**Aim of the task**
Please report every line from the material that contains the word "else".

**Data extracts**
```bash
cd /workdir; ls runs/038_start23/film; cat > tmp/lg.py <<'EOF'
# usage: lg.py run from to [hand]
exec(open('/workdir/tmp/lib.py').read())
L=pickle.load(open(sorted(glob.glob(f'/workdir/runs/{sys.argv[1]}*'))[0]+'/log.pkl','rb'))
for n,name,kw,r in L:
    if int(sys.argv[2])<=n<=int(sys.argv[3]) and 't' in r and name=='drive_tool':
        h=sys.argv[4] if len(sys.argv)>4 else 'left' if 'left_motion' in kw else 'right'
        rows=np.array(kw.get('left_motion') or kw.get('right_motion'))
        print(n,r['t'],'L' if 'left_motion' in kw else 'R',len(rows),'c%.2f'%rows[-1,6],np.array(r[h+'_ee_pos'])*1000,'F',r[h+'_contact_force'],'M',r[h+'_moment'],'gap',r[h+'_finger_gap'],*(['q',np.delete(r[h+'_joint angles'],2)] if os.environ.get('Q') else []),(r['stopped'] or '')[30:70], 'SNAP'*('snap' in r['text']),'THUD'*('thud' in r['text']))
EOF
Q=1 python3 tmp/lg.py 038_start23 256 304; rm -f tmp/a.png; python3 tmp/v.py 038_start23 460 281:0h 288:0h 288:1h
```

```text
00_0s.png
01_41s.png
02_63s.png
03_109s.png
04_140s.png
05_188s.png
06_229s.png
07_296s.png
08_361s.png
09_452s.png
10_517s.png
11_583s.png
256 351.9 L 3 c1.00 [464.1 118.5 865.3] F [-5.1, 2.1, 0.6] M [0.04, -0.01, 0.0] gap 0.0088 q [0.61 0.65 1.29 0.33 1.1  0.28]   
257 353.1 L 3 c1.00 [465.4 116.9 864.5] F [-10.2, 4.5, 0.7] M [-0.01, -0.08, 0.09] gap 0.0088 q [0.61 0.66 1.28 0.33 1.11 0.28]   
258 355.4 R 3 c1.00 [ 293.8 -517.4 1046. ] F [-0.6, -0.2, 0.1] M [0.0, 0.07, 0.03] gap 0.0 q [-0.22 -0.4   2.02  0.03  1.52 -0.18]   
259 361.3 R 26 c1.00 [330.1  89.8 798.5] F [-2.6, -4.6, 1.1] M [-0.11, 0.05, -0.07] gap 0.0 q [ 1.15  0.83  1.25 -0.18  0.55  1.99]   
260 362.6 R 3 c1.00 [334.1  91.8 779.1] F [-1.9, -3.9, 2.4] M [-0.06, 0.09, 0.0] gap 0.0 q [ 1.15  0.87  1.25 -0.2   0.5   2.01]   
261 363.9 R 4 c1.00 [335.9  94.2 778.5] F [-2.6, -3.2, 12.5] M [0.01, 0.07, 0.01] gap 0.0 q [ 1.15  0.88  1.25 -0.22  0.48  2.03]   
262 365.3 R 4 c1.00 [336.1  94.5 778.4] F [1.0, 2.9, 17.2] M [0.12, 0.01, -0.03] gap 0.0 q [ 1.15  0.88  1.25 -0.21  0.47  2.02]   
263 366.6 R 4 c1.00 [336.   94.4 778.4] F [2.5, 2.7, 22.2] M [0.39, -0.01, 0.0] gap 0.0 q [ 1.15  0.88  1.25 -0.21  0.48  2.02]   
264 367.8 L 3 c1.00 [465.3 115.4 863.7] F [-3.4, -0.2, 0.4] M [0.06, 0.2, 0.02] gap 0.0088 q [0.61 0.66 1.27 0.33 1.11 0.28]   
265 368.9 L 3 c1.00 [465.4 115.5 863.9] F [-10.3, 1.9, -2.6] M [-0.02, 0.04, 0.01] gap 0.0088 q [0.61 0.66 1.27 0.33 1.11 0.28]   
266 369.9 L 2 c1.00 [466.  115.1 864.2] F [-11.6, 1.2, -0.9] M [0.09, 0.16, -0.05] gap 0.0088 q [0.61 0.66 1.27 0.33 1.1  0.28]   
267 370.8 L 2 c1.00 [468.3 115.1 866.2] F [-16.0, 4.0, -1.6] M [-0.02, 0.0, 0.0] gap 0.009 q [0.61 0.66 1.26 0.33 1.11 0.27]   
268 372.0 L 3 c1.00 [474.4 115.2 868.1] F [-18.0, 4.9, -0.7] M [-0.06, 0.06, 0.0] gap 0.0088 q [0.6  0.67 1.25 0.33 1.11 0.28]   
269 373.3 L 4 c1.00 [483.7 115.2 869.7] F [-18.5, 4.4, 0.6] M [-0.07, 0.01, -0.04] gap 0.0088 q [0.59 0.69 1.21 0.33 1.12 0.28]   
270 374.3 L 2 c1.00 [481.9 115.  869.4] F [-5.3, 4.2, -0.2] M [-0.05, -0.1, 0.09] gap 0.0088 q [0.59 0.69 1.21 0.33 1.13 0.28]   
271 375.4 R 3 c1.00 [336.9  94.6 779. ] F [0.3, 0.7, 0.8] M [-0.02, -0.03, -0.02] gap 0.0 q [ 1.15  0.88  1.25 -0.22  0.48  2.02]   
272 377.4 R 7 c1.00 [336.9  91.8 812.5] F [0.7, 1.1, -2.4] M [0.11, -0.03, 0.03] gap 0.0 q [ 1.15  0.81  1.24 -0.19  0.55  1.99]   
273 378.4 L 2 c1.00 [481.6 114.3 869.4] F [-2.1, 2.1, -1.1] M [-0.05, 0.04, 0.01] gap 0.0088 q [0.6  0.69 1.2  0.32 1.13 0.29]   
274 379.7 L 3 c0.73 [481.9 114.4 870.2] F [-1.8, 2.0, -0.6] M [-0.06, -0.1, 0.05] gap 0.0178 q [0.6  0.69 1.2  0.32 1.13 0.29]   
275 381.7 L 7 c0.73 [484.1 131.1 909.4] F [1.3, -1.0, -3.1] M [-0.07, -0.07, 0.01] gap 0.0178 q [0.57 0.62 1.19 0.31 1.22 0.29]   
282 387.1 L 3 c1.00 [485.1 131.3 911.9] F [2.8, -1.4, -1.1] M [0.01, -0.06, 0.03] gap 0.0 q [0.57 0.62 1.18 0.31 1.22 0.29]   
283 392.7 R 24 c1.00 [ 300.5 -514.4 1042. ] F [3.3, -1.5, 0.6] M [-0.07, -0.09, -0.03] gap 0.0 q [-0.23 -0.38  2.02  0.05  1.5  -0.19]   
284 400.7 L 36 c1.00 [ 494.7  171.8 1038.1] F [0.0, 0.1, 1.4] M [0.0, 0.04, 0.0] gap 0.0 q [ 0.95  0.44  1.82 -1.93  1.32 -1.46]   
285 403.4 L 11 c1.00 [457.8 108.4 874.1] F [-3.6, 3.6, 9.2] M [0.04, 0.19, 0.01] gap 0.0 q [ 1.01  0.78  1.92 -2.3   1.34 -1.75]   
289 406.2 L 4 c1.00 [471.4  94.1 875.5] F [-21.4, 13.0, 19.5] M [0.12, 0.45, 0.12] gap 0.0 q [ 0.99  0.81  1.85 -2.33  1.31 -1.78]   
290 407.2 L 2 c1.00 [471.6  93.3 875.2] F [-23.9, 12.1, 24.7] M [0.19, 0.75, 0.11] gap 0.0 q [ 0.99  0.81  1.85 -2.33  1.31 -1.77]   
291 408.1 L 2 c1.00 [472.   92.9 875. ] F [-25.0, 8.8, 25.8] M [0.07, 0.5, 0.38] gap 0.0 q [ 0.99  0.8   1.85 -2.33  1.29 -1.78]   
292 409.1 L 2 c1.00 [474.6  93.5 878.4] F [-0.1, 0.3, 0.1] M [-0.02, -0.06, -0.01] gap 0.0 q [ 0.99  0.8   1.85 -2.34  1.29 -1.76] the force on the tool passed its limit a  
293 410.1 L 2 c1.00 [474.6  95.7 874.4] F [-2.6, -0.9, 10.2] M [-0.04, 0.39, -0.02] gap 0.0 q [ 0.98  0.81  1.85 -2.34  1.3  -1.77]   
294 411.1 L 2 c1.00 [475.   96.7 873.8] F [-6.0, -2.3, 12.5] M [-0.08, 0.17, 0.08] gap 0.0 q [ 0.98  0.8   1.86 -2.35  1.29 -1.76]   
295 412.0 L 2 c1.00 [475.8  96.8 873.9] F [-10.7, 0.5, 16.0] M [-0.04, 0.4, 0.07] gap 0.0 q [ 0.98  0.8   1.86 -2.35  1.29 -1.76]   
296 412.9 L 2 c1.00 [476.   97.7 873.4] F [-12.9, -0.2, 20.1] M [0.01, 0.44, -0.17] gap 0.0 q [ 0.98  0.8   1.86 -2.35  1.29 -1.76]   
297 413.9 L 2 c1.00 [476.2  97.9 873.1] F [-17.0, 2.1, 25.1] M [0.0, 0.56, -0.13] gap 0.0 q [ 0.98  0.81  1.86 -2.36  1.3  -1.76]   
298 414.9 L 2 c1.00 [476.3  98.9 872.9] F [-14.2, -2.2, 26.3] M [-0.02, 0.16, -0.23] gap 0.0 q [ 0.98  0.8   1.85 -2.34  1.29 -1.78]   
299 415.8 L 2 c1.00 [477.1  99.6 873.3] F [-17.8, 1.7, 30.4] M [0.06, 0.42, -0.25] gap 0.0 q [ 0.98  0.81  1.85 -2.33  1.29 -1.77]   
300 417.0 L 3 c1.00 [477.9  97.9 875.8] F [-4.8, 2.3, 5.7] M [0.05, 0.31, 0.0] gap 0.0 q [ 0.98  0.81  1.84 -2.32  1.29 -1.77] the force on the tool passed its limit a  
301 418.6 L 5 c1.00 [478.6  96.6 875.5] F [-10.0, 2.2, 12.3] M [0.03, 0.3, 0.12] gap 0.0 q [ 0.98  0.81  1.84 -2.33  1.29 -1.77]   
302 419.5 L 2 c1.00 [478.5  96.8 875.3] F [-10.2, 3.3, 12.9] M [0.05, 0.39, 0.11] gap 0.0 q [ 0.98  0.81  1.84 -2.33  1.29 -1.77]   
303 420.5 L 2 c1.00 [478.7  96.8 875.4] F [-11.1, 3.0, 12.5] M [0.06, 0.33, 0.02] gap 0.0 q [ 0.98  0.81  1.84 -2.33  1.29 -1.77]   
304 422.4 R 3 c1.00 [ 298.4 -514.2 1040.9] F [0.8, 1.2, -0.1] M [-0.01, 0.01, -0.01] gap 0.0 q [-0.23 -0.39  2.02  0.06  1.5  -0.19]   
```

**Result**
        h=sys.argv[4] if len(sys.argv)>4 else 'left' if 'left_motion' in kw else 'right'
        print(n,r['t'],'L' if 'left_motion' in kw else 'R',len(rows),'c%.2f'%rows[-1,6],np.array(r[h+'_ee_pos'])*1000,'F',r[h+'_contact_force'],'M',r[h+'_moment'],'gap',r[h+'_finger_gap'],*(['q',np.delete(r[h+'_joint angles'],2)] if os.environ.get('Q') else []),(r['stopped'] or '')[30:70], 'SNAP'*('snap' in r['text']),'THUD'*('thud' in r['text']))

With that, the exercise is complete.